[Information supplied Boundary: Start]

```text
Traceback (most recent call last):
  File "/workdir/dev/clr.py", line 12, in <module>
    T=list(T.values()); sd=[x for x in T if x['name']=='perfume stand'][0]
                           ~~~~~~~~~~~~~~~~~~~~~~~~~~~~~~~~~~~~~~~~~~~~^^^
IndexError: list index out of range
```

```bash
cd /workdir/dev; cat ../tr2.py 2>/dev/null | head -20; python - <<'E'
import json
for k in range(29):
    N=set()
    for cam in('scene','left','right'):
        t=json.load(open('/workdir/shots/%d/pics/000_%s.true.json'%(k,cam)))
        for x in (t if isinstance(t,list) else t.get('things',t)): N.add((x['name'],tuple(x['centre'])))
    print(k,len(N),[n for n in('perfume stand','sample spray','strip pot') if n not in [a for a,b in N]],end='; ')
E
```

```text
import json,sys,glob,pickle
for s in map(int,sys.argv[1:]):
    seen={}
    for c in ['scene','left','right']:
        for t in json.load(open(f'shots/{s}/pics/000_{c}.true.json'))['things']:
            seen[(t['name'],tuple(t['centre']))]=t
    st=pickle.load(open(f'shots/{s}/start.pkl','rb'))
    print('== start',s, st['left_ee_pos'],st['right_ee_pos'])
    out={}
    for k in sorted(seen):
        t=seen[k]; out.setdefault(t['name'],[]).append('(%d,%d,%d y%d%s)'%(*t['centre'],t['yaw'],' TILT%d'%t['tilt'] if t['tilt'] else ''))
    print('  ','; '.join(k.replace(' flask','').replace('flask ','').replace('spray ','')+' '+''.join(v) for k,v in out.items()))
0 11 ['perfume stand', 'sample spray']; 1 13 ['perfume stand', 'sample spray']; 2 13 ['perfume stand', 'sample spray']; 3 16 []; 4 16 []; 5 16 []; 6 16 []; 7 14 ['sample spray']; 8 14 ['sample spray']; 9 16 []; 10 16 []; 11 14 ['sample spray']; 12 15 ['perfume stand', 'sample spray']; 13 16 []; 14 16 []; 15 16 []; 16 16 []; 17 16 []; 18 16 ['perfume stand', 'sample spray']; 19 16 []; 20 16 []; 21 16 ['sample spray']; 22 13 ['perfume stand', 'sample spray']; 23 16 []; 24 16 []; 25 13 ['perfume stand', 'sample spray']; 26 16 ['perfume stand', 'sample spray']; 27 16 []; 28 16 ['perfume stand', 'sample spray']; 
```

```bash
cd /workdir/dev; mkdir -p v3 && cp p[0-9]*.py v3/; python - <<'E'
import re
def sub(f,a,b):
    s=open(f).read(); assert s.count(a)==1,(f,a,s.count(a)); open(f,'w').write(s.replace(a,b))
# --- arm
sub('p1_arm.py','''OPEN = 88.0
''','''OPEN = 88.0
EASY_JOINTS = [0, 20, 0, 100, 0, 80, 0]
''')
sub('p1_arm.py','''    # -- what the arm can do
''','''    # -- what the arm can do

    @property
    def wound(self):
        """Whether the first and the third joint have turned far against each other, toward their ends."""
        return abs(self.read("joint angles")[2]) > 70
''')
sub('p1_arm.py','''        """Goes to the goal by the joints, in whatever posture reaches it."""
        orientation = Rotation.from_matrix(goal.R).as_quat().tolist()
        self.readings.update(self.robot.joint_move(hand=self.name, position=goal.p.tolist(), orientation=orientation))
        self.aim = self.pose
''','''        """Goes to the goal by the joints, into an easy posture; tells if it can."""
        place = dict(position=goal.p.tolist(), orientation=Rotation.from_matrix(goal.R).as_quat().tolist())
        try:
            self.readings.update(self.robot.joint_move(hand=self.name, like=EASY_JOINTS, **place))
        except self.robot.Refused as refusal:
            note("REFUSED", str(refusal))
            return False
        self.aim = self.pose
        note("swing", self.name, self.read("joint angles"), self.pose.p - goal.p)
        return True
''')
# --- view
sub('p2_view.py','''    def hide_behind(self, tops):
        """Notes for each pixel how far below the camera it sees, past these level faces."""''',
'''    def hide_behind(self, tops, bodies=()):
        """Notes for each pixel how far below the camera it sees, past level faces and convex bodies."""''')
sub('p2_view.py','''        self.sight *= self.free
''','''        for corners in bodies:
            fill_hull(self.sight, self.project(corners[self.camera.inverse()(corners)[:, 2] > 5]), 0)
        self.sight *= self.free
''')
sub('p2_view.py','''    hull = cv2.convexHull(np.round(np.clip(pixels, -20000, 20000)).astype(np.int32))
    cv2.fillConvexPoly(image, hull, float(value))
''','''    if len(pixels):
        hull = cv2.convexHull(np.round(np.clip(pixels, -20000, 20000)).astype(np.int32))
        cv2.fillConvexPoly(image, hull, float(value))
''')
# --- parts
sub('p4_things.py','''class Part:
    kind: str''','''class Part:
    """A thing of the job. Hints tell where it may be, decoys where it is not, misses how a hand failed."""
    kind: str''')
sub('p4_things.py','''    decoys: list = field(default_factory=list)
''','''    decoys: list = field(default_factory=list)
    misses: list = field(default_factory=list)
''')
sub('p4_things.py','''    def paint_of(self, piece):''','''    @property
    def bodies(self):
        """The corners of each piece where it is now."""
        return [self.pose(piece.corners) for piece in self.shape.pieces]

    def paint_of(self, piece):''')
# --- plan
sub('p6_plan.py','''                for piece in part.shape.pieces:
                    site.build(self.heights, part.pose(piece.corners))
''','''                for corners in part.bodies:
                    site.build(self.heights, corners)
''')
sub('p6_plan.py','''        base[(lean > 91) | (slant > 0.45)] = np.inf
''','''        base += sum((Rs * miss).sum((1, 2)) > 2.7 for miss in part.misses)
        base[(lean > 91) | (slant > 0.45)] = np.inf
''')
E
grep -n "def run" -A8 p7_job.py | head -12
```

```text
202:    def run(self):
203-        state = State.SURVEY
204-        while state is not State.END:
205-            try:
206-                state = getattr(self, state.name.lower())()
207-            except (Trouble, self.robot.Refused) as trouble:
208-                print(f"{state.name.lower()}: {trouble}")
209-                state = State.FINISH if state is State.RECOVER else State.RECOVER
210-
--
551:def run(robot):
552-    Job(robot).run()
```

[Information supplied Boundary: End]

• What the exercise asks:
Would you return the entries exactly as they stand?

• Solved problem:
```text
Traceback (most recent call last):
  File "/workdir/dev/clr.py", line 12, in <module>
    T=list(T.values()); sd=[x for x in T if x['name']=='perfume stand'][0]
                           ~~~~~~~~~~~~~~~~~~~~~~~~~~~~~~~~~~~~~~~~~~~~^^^
IndexError: list index out of range
```

```bash
cd /workdir/dev; cat ../tr2.py 2>/dev/null | head -20; python - <<'E'
import json
for k in range(29):
    N=set()
    for cam in('scene','left','right'):
        t=json.load(open('/workdir/shots/%d/pics/000_%s.true.json'%(k,cam)))
        for x in (t if isinstance(t,list) else t.get('things',t)): N.add((x['name'],tuple(x['centre'])))
    print(k,len(N),[n for n in('perfume stand','sample spray','strip pot') if n not in [a for a,b in N]],end='; ')
E
```

```text
import json,sys,glob,pickle
for s in map(int,sys.argv[1:]):
    seen={}
    for c in ['scene','left','right']:
        for t in json.load(open(f'shots/{s}/pics/000_{c}.true.json'))['things']:
            seen[(t['name'],tuple(t['centre']))]=t
    st=pickle.load(open(f'shots/{s}/start.pkl','rb'))
    print('== start',s, st['left_ee_pos'],st['right_ee_pos'])
    out={}
    for k in sorted(seen):
        t=seen[k]; out.setdefault(t['name'],[]).append('(%d,%d,%d y%d%s)'%(*t['centre'],t['yaw'],' TILT%d'%t['tilt'] if t['tilt'] else ''))
    print('  ','; '.join(k.replace(' flask','').replace('flask ','').replace('spray ','')+' '+''.join(v) for k,v in out.items()))
0 11 ['perfume stand', 'sample spray']; 1 13 ['perfume stand', 'sample spray']; 2 13 ['perfume stand', 'sample spray']; 3 16 []; 4 16 []; 5 16 []; 6 16 []; 7 14 ['sample spray']; 8 14 ['sample spray']; 9 16 []; 10 16 []; 11 14 ['sample spray']; 12 15 ['perfume stand', 'sample spray']; 13 16 []; 14 16 []; 15 16 []; 16 16 []; 17 16 []; 18 16 ['perfume stand', 'sample spray']; 19 16 []; 20 16 []; 21 16 ['sample spray']; 22 13 ['perfume stand', 'sample spray']; 23 16 []; 24 16 []; 25 13 ['perfume stand', 'sample spray']; 26 16 ['perfume stand', 'sample spray']; 27 16 []; 28 16 ['perfume stand', 'sample spray']; 
```

```bash
cd /workdir/dev; mkdir -p v3 && cp p[0-9]*.py v3/; python - <<'E'
import re
def sub(f,a,b):
    s=open(f).read(); assert s.count(a)==1,(f,a,s.count(a)); open(f,'w').write(s.replace(a,b))
# --- arm
sub('p1_arm.py','''OPEN = 88.0
''','''OPEN = 88.0
EASY_JOINTS = [0, 20, 0, 100, 0, 80, 0]
''')
sub('p1_arm.py','''    # -- what the arm can do
''','''    # -- what the arm can do

    @property
    def wound(self):
        """Whether the first and the third joint have turned far against each other, toward their ends."""
        return abs(self.read("joint angles")[2]) > 70
''')
sub('p1_arm.py','''        """Goes to the goal by the joints, in whatever posture reaches it."""
        orientation = Rotation.from_matrix(goal.R).as_quat().tolist()
        self.readings.update(self.robot.joint_move(hand=self.name, position=goal.p.tolist(), orientation=orientation))
        self.aim = self.pose
''','''        """Goes to the goal by the joints, into an easy posture; tells if it can."""
        place = dict(position=goal.p.tolist(), orientation=Rotation.from_matrix(goal.R).as_quat().tolist())
        try:
            self.readings.update(self.robot.joint_move(hand=self.name, like=EASY_JOINTS, **place))
        except self.robot.Refused as refusal:
            note("REFUSED", str(refusal))
            return False
        self.aim = self.pose
        note("swing", self.name, self.read("joint angles"), self.pose.p - goal.p)
        return True
''')
# --- view
sub('p2_view.py','''    def hide_behind(self, tops):
        """Notes for each pixel how far below the camera it sees, past these level faces."""''',
'''    def hide_behind(self, tops, bodies=()):
        """Notes for each pixel how far below the camera it sees, past level faces and convex bodies."""''')
sub('p2_view.py','''        self.sight *= self.free
''','''        for corners in bodies:
            fill_hull(self.sight, self.project(corners[self.camera.inverse()(corners)[:, 2] > 5]), 0)
        self.sight *= self.free
''')
sub('p2_view.py','''    hull = cv2.convexHull(np.round(np.clip(pixels, -20000, 20000)).astype(np.int32))
    cv2.fillConvexPoly(image, hull, float(value))
''','''    if len(pixels):
        hull = cv2.convexHull(np.round(np.clip(pixels, -20000, 20000)).astype(np.int32))
        cv2.fillConvexPoly(image, hull, float(value))
''')
# --- parts
sub('p4_things.py','''class Part:
    kind: str''','''class Part:
    """A thing of the job. Hints tell where it may be, decoys where it is not, misses how a hand failed."""
    kind: str''')
sub('p4_things.py','''    decoys: list = field(default_factory=list)
''','''    decoys: list = field(default_factory=list)
    misses: list = field(default_factory=list)
''')
sub('p4_things.py','''    def paint_of(self, piece):''','''    @property
    def bodies(self):
        """The corners of each piece where it is now."""
        return [self.pose(piece.corners) for piece in self.shape.pieces]

    def paint_of(self, piece):''')
# --- plan
sub('p6_plan.py','''                for piece in part.shape.pieces:
                    site.build(self.heights, part.pose(piece.corners))
''','''                for corners in part.bodies:
                    site.build(self.heights, corners)
''')
sub('p6_plan.py','''        base[(lean > 91) | (slant > 0.45)] = np.inf
''','''        base += sum((Rs * miss).sum((1, 2)) > 2.7 for miss in part.misses)
        base[(lean > 91) | (slant > 0.45)] = np.inf
''')
E
grep -n "def run" -A8 p7_job.py | head -12
```

```text
202:    def run(self):
203-        state = State.SURVEY
204-        while state is not State.END:
205-            try:
206-                state = getattr(self, state.name.lower())()
207-            except (Trouble, self.robot.Refused) as trouble:
208-                print(f"{state.name.lower()}: {trouble}")
209-                state = State.FINISH if state is State.RECOVER else State.RECOVER
210-
--
551:def run(robot):
552-    Job(robot).run()
```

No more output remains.